It is worth investigating the labour practices of the host country, Qatar, which are certainly in breach of even previous European legislation, let alone the UK’s Modern Slavery Act and European equivalents.
Qatar offered bribes to FIFA to be able to get the right to host the event, according to Greg Dyke, former Chairman of the British Football Association, and other BFA officials.
The Guardian reported that Nepalese migrant workers in Qatar are dying at the rate of one every two days. Recent visitors to Qatar have taken photographs of the appalling squalor in which foreign construction workers live — forced to sleep in tiny cell-like rooms in which they barely have room to lie down. There are no proper sanitary or kitchen facilities.
In Qatar, the new law will only apply — if applied at all — to foreigners who took up employment after the law was passed,
Writing in the Sunday Telegraph on July 31, Britain’s new prime minister, Theresa May, stated, “Last year I introduced the world-leading Modern Slavery Act to send the strongest possible signal that victims were not alone and that those responsible for this vile exploitation would face justice”. Yet these campaigns to tackle modern slavery carefully overlook the countries in the Arab world in which slave-ownership is permitted by the legislation.
In 2015, the Modern Slavery Act came into British law to address heightened levels of human trafficking (now considered by criminals to be more lucrative than drug-smuggling) and the treatment of many of the servants of wealthy foreigners.Like their wealthy employers, these indentured servants are shepherded straight from an incoming flight to a car waiting on the tarmac, and do not pass through immigration or customs. They are not treated like the rest of us — the supremely wealthy and their employees live under different laws. As such, cases of servant mistreatment rarely get to be heard in court.
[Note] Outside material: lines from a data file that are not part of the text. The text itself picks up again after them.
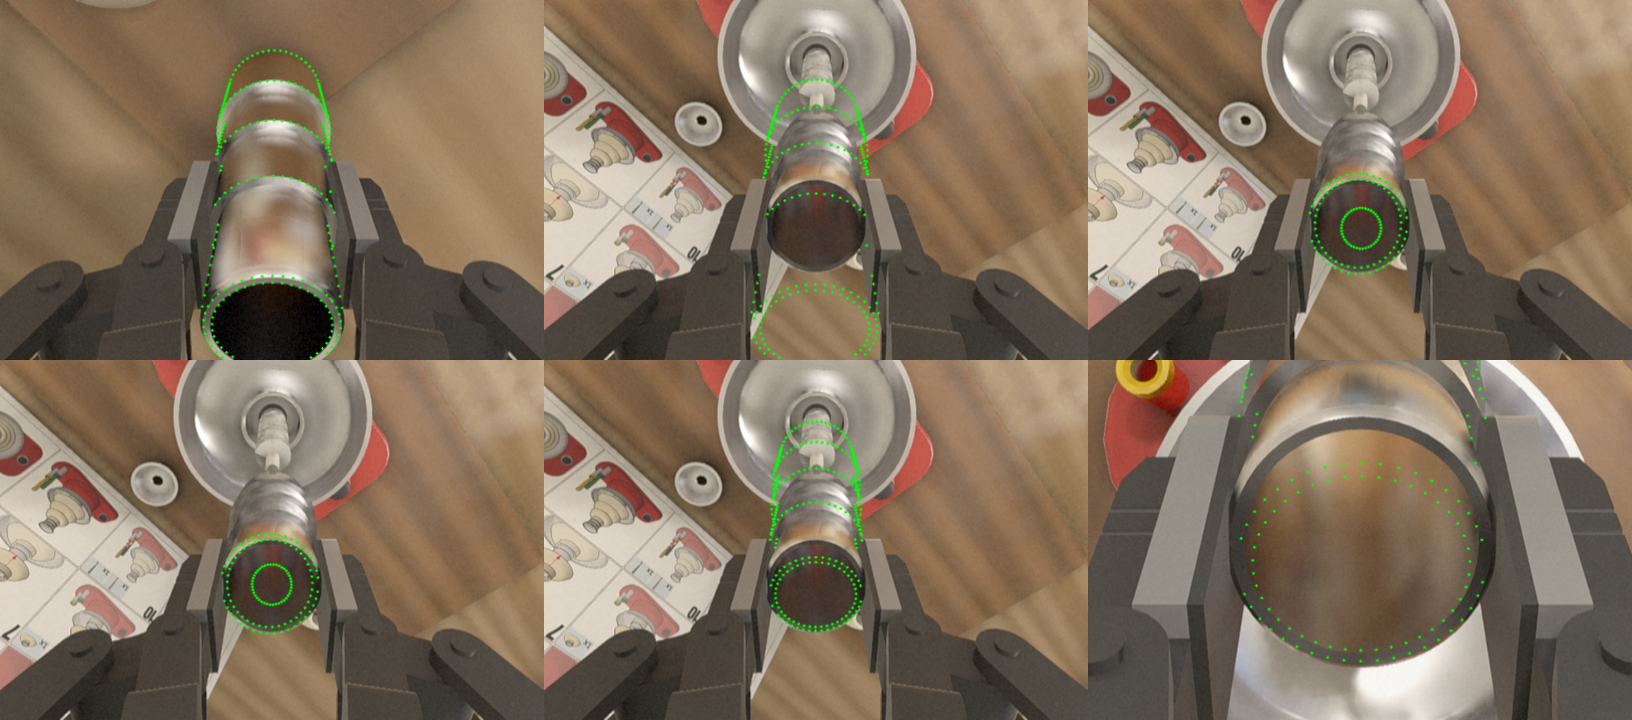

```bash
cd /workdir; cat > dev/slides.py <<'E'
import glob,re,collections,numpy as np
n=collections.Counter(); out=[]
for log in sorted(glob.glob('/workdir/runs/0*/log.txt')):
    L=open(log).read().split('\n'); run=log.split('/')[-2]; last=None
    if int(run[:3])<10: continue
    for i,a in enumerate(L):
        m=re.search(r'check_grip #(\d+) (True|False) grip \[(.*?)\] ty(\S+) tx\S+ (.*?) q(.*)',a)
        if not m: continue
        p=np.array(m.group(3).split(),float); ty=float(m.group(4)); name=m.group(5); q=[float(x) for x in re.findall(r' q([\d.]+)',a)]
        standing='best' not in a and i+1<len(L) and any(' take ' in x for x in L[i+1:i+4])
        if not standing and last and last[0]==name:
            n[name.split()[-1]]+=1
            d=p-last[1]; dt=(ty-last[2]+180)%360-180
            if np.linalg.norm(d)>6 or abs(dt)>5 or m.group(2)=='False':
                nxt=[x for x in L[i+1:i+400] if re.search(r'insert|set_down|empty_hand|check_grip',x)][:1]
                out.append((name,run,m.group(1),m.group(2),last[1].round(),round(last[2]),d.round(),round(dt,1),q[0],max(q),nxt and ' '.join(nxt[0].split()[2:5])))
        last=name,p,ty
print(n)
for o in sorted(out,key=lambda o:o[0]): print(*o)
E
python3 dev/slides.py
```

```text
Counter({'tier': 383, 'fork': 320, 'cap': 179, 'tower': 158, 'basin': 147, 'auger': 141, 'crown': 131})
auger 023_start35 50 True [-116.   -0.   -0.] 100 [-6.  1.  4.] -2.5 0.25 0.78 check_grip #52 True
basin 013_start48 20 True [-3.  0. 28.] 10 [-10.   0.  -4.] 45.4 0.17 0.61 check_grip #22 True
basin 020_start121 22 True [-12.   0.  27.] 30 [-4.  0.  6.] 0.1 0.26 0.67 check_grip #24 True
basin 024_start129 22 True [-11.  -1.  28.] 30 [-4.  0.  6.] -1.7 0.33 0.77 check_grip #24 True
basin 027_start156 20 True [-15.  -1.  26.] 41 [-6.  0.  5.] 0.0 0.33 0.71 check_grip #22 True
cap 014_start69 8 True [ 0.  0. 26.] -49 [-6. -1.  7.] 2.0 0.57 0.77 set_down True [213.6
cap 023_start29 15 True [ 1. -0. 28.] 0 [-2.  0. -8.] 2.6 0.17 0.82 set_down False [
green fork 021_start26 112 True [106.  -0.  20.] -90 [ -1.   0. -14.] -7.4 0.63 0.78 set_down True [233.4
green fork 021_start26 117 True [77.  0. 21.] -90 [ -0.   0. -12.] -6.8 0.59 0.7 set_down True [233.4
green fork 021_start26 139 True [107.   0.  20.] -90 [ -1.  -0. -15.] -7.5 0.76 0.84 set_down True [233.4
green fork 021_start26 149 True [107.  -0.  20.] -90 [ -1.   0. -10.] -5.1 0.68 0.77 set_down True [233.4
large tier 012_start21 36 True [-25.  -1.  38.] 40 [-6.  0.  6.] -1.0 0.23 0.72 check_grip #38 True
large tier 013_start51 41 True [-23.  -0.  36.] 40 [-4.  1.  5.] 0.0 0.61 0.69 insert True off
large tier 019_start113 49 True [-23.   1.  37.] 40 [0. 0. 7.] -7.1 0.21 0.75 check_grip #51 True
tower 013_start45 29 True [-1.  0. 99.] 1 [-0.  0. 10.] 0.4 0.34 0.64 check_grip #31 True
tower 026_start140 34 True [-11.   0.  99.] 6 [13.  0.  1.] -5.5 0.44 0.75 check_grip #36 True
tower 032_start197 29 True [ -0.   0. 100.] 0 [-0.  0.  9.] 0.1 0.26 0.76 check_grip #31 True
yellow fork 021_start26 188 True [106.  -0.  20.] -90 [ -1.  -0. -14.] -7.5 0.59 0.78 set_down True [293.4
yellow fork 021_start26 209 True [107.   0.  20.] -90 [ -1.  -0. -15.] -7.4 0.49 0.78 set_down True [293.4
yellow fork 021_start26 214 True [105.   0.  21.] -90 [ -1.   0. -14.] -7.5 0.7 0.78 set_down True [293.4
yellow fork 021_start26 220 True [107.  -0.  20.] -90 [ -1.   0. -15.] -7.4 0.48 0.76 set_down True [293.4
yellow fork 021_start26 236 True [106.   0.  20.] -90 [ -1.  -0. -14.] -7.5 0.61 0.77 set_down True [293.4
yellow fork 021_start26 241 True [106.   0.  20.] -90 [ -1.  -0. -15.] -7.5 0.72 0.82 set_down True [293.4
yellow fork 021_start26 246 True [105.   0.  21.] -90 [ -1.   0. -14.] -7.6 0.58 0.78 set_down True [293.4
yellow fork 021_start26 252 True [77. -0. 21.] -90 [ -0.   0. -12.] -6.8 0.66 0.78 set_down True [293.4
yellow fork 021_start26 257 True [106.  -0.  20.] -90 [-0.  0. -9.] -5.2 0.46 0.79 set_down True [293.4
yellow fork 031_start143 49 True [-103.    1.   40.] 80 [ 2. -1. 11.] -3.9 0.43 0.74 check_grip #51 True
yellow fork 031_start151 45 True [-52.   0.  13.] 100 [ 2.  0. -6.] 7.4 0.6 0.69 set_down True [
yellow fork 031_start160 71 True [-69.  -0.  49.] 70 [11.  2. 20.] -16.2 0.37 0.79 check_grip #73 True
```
The few cases that go to trial are the result of these servants escaping the clutches of their “employers,” and the stories they tell are horrific (albeit largely unpunished and unreported for political reasons).
One example was documented in the Daily Mail on March 15, 2011. An African servant was forced to sleep on the floor, a situation she endured at first for £10 a month “wages” until her employer, a female doctor of Asian origin, decided not to pay her anything at all.